Eine weitere aus dem Mediengeschehen selbst herrührende Gefährdung der Pressefreiheit ist das mehr oder weniger bewusste Übertreten ihrer legitimen Grenzen, was zu übermäßigen, aber dann nötig erscheinenden Einschränkungen führen kann. Wenn das Verdikt von der "Lügenpresse" wachsende Resonanz findet, mag das auch daran liegen, dass insbesondere Boulevardmedien den Persönlichkeitsschutz aus kommerziellen Motiven notorisch verletzen. Auch mit der Korrekturpflicht, die sich aus der Kombination von Richtigkeits- und Aktualitätsgebot für faktische Mitteilungen ergibt, steht es in der journalistischen Kultur Deutschlands nicht zum Besten. Regelmäßige Korrekturspalten wie in vielen US-Medien fehlen weitgehend.
Eine weitere Gefährdung rührt aus dem Abwandern von Anzeigeeinnahmen journalistischer Produkte zu Online-Medien ohne redaktionellen Teil.

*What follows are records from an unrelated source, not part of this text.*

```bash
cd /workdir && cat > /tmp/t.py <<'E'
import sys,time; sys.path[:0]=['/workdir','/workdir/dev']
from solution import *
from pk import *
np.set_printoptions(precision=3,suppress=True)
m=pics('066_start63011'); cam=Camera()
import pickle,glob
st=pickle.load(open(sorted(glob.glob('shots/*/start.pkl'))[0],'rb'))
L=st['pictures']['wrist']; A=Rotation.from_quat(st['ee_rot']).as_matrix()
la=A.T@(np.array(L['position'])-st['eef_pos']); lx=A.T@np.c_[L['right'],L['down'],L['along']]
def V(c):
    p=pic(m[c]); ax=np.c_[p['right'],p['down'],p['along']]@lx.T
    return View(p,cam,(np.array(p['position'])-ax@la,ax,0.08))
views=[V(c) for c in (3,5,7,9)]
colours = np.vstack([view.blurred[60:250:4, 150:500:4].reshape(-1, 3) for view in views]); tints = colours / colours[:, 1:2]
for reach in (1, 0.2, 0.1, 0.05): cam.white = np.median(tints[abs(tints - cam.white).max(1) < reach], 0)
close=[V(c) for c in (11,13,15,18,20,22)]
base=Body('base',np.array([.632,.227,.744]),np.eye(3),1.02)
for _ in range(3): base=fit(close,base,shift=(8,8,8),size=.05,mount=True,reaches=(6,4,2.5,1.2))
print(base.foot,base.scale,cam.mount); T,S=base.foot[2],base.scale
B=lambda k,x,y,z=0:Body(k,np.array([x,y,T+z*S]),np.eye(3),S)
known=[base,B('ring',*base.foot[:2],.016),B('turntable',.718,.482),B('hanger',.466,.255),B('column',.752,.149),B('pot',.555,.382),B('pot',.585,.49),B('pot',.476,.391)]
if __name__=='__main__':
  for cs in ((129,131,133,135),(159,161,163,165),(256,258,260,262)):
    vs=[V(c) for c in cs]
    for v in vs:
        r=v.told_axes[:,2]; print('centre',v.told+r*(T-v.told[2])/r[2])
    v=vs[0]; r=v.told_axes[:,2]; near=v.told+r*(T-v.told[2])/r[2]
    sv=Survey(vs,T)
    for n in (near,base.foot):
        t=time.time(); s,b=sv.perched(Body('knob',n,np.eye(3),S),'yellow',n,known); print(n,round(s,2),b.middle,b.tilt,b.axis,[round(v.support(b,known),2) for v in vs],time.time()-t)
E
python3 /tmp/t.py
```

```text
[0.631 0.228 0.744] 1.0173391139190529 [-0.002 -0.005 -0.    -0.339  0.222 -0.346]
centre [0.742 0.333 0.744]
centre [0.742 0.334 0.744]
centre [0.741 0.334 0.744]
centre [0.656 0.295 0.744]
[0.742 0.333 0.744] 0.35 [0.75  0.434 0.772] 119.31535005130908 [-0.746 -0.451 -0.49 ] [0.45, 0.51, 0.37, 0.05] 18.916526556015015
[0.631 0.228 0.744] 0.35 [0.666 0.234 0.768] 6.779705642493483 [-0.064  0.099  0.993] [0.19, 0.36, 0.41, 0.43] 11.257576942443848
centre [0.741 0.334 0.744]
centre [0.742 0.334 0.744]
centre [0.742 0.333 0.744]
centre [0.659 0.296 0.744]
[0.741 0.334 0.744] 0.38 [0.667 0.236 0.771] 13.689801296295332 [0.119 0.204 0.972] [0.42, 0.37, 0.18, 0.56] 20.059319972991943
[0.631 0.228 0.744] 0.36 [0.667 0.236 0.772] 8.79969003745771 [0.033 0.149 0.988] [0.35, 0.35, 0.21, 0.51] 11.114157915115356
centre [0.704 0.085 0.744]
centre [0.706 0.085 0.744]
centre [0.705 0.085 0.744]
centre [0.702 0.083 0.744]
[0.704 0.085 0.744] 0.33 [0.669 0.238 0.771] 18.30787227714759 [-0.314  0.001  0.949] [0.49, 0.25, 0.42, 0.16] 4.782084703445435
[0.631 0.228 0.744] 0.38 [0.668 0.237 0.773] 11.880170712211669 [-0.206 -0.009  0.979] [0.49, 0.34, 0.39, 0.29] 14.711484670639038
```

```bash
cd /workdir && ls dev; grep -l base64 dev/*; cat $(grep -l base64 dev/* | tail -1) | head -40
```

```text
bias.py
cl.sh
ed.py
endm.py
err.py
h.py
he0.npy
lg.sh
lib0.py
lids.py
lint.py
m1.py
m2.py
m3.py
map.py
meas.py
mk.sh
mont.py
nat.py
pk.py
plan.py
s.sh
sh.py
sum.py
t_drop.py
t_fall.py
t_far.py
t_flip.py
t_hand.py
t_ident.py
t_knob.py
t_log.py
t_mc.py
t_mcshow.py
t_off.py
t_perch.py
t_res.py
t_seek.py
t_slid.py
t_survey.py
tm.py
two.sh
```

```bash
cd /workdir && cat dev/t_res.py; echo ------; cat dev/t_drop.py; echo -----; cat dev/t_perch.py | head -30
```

Das Versiegen dieser und anderer Finanzierungsquellen von Journalismus lässt die Geld-, aber auch die Zeitressourcen für gründliche Recherche schwinden.
Zukunft
Gefährdungen durch notorische Übertretung notwendiger Grenzen einerseits und durch politisch korrekte Konformität andererseits zeigen, dass von der Pressefreiheit unausgewogen Gebrauch gemacht wird. Diese Schieflage ruft sowohl nach mehr Sorgfalt als auch nach mehr Unbefangenheit beim Recherchieren und Darstellen. Mit anderen Worten: Sie ruft nach mehr journalistischer Professionalität. Ob das Defizit an Professionalität durch die Zunahme privater, öffentlicher und vor allem semi-öffentlicher Kommunikationsmöglichkeiten im Netz gemindert wird, ist mehr als zweifelhaft. Und dass sich die öffentliche Hand zwecks Stärkung der Professionalität intensiver um die journalistische Berufsbildung kümmert, wird möglicherweise durch den Befund behindert, dass Deutschland im internationalen Ranking der Pressefreiheit relativ weit oben steht.
Der Vergleich mit China oder der Türkei ist für die Einsicht, dass sich auch das halbwegs Zufriedenstellende verbessern lässt, kontraproduktiv. Dass journalistische Professionalität verstärkt, aber auch verbreitet werden sollte, weil im Netz jeder öffentlich kommunizieren kann, ist unter dem Aspekt der Selbstregulierungskraft der Gesellschaft von entscheidender Bedeutung. Es wäre gefährlich, sich auf den Lorbeeren der Entwicklung seit 1949 auszuruhen.